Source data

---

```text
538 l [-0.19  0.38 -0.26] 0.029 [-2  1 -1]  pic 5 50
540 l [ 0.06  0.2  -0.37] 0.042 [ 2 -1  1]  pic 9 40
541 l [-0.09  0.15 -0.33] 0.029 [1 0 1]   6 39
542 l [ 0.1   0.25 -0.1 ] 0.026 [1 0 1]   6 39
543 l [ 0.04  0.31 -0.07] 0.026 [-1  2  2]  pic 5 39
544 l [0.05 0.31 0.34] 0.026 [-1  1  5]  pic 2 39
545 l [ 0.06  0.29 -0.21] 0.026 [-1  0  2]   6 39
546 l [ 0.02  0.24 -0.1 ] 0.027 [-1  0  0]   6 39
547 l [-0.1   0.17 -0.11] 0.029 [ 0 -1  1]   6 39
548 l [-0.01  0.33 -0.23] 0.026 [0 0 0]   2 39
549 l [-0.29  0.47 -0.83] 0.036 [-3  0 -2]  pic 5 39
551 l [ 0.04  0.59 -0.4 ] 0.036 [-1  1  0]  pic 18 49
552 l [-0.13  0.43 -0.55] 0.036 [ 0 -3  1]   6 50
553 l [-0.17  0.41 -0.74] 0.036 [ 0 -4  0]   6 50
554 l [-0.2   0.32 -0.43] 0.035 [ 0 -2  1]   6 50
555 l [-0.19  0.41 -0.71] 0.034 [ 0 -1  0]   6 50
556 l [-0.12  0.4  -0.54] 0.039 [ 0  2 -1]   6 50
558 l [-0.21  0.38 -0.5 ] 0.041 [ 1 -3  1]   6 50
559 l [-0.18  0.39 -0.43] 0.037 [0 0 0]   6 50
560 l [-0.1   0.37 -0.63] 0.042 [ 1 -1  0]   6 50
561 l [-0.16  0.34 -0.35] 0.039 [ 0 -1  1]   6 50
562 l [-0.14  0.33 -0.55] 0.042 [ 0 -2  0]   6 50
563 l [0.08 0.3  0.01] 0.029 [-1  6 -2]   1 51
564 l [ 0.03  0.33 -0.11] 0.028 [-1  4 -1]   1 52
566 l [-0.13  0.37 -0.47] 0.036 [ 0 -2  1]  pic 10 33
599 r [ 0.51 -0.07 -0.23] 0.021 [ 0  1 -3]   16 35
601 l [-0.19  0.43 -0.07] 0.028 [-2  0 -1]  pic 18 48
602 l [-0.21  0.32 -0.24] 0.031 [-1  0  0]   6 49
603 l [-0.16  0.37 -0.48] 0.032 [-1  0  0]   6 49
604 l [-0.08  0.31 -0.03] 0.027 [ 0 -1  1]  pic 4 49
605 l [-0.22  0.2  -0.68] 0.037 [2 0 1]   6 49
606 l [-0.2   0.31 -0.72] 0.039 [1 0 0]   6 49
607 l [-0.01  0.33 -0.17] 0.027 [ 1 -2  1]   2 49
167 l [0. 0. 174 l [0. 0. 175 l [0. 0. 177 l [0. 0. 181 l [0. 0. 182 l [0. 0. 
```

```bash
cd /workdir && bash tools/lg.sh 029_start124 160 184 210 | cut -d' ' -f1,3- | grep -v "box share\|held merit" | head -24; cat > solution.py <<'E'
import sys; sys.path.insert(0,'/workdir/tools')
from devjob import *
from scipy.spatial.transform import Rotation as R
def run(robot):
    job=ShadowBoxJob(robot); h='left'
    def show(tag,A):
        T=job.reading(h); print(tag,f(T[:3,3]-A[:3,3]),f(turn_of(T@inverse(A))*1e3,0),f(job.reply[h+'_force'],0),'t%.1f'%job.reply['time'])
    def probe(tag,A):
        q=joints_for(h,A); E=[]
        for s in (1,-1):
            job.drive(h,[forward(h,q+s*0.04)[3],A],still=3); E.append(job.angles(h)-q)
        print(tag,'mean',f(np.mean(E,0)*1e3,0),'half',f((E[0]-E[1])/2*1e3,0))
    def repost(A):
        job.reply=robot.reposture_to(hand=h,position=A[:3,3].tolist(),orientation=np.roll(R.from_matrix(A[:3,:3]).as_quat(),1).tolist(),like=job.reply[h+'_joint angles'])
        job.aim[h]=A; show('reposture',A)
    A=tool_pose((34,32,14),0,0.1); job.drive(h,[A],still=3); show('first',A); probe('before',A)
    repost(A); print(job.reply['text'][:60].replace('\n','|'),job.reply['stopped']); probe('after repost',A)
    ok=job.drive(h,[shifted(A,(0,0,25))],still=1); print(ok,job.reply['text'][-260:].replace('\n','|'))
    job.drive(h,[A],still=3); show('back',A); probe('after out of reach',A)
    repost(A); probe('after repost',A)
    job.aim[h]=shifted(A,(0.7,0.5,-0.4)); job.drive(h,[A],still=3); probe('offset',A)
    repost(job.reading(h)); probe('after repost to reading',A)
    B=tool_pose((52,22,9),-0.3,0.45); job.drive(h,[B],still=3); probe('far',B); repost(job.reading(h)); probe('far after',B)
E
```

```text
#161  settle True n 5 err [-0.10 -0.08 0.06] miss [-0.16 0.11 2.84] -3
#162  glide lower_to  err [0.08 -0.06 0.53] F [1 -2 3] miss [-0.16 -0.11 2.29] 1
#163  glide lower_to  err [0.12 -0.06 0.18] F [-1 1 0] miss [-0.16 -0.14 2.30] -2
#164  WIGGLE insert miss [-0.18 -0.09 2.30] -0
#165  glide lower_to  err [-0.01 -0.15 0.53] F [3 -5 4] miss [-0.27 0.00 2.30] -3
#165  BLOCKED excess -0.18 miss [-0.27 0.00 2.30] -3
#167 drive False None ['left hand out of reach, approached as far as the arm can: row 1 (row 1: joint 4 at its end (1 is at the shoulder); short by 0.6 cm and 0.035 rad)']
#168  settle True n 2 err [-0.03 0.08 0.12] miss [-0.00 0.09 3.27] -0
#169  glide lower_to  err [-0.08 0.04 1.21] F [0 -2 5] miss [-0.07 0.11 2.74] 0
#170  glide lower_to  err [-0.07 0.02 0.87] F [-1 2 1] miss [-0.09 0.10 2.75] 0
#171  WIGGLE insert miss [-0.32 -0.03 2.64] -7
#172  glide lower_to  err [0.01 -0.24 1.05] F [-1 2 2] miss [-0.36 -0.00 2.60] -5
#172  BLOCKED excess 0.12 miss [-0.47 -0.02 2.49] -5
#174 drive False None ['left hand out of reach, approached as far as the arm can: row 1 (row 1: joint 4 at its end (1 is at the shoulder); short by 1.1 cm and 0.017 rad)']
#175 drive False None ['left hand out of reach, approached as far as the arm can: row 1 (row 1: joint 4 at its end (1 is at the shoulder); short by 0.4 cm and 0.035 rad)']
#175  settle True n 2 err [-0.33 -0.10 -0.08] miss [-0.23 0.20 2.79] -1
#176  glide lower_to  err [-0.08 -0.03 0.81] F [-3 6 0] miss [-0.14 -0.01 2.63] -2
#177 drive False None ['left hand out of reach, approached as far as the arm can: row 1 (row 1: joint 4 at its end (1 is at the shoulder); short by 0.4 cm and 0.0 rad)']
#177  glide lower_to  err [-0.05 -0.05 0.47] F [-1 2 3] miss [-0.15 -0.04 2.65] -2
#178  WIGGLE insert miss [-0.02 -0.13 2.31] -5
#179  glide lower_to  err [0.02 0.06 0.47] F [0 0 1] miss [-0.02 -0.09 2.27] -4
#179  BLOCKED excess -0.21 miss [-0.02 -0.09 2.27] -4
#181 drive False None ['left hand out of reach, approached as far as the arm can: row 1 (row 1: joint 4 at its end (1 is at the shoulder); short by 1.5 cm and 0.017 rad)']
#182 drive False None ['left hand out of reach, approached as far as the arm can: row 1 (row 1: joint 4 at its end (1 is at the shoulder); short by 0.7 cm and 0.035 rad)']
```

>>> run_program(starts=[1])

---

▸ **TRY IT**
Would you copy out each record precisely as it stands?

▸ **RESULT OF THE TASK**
```text
538 l [-0.19  0.38 -0.26] 0.029 [-2  1 -1]  pic 5 50
540 l [ 0.06  0.2  -0.37] 0.042 [ 2 -1  1]  pic 9 40
541 l [-0.09  0.15 -0.33] 0.029 [1 0 1]   6 39
542 l [ 0.1   0.25 -0.1 ] 0.026 [1 0 1]   6 39
543 l [ 0.04  0.31 -0.07] 0.026 [-1  2  2]  pic 5 39
544 l [0.05 0.31 0.34] 0.026 [-1  1  5]  pic 2 39
545 l [ 0.06  0.29 -0.21] 0.026 [-1  0  2]   6 39
546 l [ 0.02  0.24 -0.1 ] 0.027 [-1  0  0]   6 39
547 l [-0.1   0.17 -0.11] 0.029 [ 0 -1  1]   6 39
548 l [-0.01  0.33 -0.23] 0.026 [0 0 0]   2 39
549 l [-0.29  0.47 -0.83] 0.036 [-3  0 -2]  pic 5 39
551 l [ 0.04  0.59 -0.4 ] 0.036 [-1  1  0]  pic 18 49
552 l [-0.13  0.43 -0.55] 0.036 [ 0 -3  1]   6 50
553 l [-0.17  0.41 -0.74] 0.036 [ 0 -4  0]   6 50
554 l [-0.2   0.32 -0.43] 0.035 [ 0 -2  1]   6 50
555 l [-0.19  0.41 -0.71] 0.034 [ 0 -1  0]   6 50
556 l [-0.12  0.4  -0.54] 0.039 [ 0  2 -1]   6 50
558 l [-0.21  0.38 -0.5 ] 0.041 [ 1 -3  1]   6 50
559 l [-0.18  0.39 -0.43] 0.037 [0 0 0]   6 50
560 l [-0.1   0.37 -0.63] 0.042 [ 1 -1  0]   6 50
561 l [-0.16  0.34 -0.35] 0.039 [ 0 -1  1]   6 50
562 l [-0.14  0.33 -0.55] 0.042 [ 0 -2  0]   6 50
563 l [0.08 0.3  0.01] 0.029 [-1  6 -2]   1 51
564 l [ 0.03  0.33 -0.11] 0.028 [-1  4 -1]   1 52
566 l [-0.13  0.37 -0.47] 0.036 [ 0 -2  1]  pic 10 33
599 r [ 0.51 -0.07 -0.23] 0.021 [ 0  1 -3]   16 35
601 l [-0.19  0.43 -0.07] 0.028 [-2  0 -1]  pic 18 48
602 l [-0.21  0.32 -0.24] 0.031 [-1  0  0]   6 49
603 l [-0.16  0.37 -0.48] 0.032 [-1  0  0]   6 49
604 l [-0.08  0.31 -0.03] 0.027 [ 0 -1  1]  pic 4 49
605 l [-0.22  0.2  -0.68] 0.037 [2 0 1]   6 49
606 l [-0.2   0.31 -0.72] 0.039 [1 0 0]   6 49
607 l [-0.01  0.33 -0.17] 0.027 [ 1 -2  1]   2 49
167 l [0. 0. 174 l [0. 0. 175 l [0. 0. 177 l [0. 0. 181 l [0. 0. 182 l [0. 0. 
```

```bash
cd /workdir && bash tools/lg.sh 029_start124 160 184 210 | cut -d' ' -f1,3- | grep -v "box share\|held merit" | head -24; cat > solution.py <<'E'
import sys; sys.path.insert(0,'/workdir/tools')
from devjob import *
from scipy.spatial.transform import Rotation as R
def run(robot):
    job=ShadowBoxJob(robot); h='left'
    def show(tag,A):
        T=job.reading(h); print(tag,f(T[:3,3]-A[:3,3]),f(turn_of(T@inverse(A))*1e3,0),f(job.reply[h+'_force'],0),'t%.1f'%job.reply['time'])
    def probe(tag,A):
        q=joints_for(h,A); E=[]
        for s in (1,-1):
            job.drive(h,[forward(h,q+s*0.04)[3],A],still=3); E.append(job.angles(h)-q)
        print(tag,'mean',f(np.mean(E,0)*1e3,0),'half',f((E[0]-E[1])/2*1e3,0))
    def repost(A):
        job.reply=robot.reposture_to(hand=h,position=A[:3,3].tolist(),orientation=np.roll(R.from_matrix(A[:3,:3]).as_quat(),1).tolist(),like=job.reply[h+'_joint angles'])
        job.aim[h]=A; show('reposture',A)
    A=tool_pose((34,32,14),0,0.1); job.drive(h,[A],still=3); show('first',A); probe('before',A)
    repost(A); print(job.reply['text'][:60].replace('\n','|'),job.reply['stopped']); probe('after repost',A)
    ok=job.drive(h,[shifted(A,(0,0,25))],still=1); print(ok,job.reply['text'][-260:].replace('\n','|'))
    job.drive(h,[A],still=3); show('back',A); probe('after out of reach',A)
    repost(A); probe('after repost',A)
    job.aim[h]=shifted(A,(0.7,0.5,-0.4)); job.drive(h,[A],still=3); probe('offset',A)
    repost(job.reading(h)); probe('after repost to reading',A)
    B=tool_pose((52,22,9),-0.3,0.45); job.drive(h,[B],still=3); probe('far',B); repost(job.reading(h)); probe('far after',B)
E
```

```text
#161  settle True n 5 err [-0.10 -0.08 0.06] miss [-0.16 0.11 2.84] -3
#162  glide lower_to  err [0.08 -0.06 0.53] F [1 -2 3] miss [-0.16 -0.11 2.29] 1
#163  glide lower_to  err [0.12 -0.06 0.18] F [-1 1 0] miss [-0.16 -0.14 2.30] -2
#164  WIGGLE insert miss [-0.18 -0.09 2.30] -0
#165  glide lower_to  err [-0.01 -0.15 0.53] F [3 -5 4] miss [-0.27 0.00 2.30] -3
#165  BLOCKED excess -0.18 miss [-0.27 0.00 2.30] -3
#167 drive False None ['left hand out of reach, approached as far as the arm can: row 1 (row 1: joint 4 at its end (1 is at the shoulder); short by 0.6 cm and 0.035 rad)']
#168  settle True n 2 err [-0.03 0.08 0.12] miss [-0.00 0.09 3.27] -0
#169  glide lower_to  err [-0.08 0.04 1.21] F [0 -2 5] miss [-0.07 0.11 2.74] 0
#170  glide lower_to  err [-0.07 0.02 0.87] F [-1 2 1] miss [-0.09 0.10 2.75] 0
#171  WIGGLE insert miss [-0.32 -0.03 2.64] -7
#172  glide lower_to  err [0.01 -0.24 1.05] F [-1 2 2] miss [-0.36 -0.00 2.60] -5
#172  BLOCKED excess 0.12 miss [-0.47 -0.02 2.49] -5
#174 drive False None ['left hand out of reach, approached as far as the arm can: row 1 (row 1: joint 4 at its end (1 is at the shoulder); short by 1.1 cm and 0.017 rad)']
#175 drive False None ['left hand out of reach, approached as far as the arm can: row 1 (row 1: joint 4 at its end (1 is at the shoulder); short by 0.4 cm and 0.035 rad)']
#175  settle True n 2 err [-0.33 -0.10 -0.08] miss [-0.23 0.20 2.79] -1
#176  glide lower_to  err [-0.08 -0.03 0.81] F [-3 6 0] miss [-0.14 -0.01 2.63] -2
#177 drive False None ['left hand out of reach, approached as far as the arm can: row 1 (row 1: joint 4 at its end (1 is at the shoulder); short by 0.4 cm and 0.0 rad)']
#177  glide lower_to  err [-0.05 -0.05 0.47] F [-1 2 3] miss [-0.15 -0.04 2.65] -2
#178  WIGGLE insert miss [-0.02 -0.13 2.31] -5
#179  glide lower_to  err [0.02 0.06 0.47] F [0 0 1] miss [-0.02 -0.09 2.27] -4
#179  BLOCKED excess -0.21 miss [-0.02 -0.09 2.27] -4
#181 drive False None ['left hand out of reach, approached as far as the arm can: row 1 (row 1: joint 4 at its end (1 is at the shoulder); short by 1.5 cm and 0.017 rad)']
#182 drive False None ['left hand out of reach, approached as far as the arm can: row 1 (row 1: joint 4 at its end (1 is at the shoulder); short by 0.7 cm and 0.035 rad)']
```

>>> run_program(starts=[1])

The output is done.